2. Abu’l-Ḥosayn ʿAbd-Allāh b. Aḥmad, vizier to the Amir Nuḥ (II) b. Manṣur (I) from 367/977 to 372/982. He was appointed in Rabiʿ II 367/November-December 977 in succession to Abu ʿAbdallāh Aḥmad Jayhāni, the deceased Amir Manṣur’s last vizier, in face of opposition from Abu’l-Ḥasan Moḥammad b. Ebrāhim Simjuri, who considered Abu’l-Ḥosayn too young (ʿOtbi, p. 38; Gardizi, pp. 48-9; Barthold, p. 251). At the outset, he and Nuḥ’s mother in effect ruled the state as regents for the thirteen-year old Amir. ʿOtbi endeavored to reduce the power in the state of over-mighty Turkish military commanders, above all, of Abu’l-Ḥasan Simjuri. Latterly, he worked with the commander-in chief of the army, Tāš, who had been one of his father’s ḡolāms (ʿOtbi, pp. 42-3; Gardizi, pp. 49-50). He was in 372/982 about to join an army at Marv to repel an invasion by the Buyids when he was murdered by agents of the commanders Fāʾeq Ḵāṣṣa (q.v.) and Abu’l-Ḥasan Simjuri; his death was much mourned by the poets, and his kinsman the historian Abu Naṣr Moḥammad b. ʿAbd-al-Jabbār ʿOtbi (q.v.) rightly considered him the last effectual vizier of the Samanids (ʿOtbi, pp. 61-5; Gardizi, pp. 50-1; Barthold, p. 252).

 

Bibliography:

Sources. Gardizi, Zayn al-aḵbār, ed. M. Nazim, Berlin, 1928.

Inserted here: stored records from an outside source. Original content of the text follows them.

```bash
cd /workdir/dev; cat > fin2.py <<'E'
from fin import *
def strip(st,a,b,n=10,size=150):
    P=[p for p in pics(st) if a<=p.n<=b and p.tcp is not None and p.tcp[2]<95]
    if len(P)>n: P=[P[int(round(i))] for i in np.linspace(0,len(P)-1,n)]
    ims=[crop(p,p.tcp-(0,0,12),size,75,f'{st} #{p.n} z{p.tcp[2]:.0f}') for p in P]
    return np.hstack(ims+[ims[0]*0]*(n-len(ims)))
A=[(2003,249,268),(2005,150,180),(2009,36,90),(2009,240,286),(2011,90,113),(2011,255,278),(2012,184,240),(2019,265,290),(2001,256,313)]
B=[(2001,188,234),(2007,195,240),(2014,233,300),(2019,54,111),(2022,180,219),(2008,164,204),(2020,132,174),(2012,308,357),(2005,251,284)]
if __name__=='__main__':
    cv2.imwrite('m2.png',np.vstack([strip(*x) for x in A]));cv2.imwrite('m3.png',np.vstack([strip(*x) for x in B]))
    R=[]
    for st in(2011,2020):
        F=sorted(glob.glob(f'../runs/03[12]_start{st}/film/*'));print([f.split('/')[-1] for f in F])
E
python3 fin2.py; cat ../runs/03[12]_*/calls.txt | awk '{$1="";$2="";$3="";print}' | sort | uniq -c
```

Nāṣer-al-Din Kermāni, Nasāʾem al-asḥar, ed. Jalāl-al-Din Ormavi Moḥaddeṯ, Tehran, 1959.

ʿOtbi, al-Ketāb al-Yamini, ed. Eḥsān Ḏonun al-Ṯāmeri, Beirut, 2004.

Sayf-al-Din ʿAqili, Āṯār al-wozarāʾ, ed. Jalāl-al-Din Ormavi Moḥaddeṯ, Tehran, 1959.

Studies. Barthold, Turkestan3. Bosworth, "al-ʿUtbī,” EI2 X, p. 945.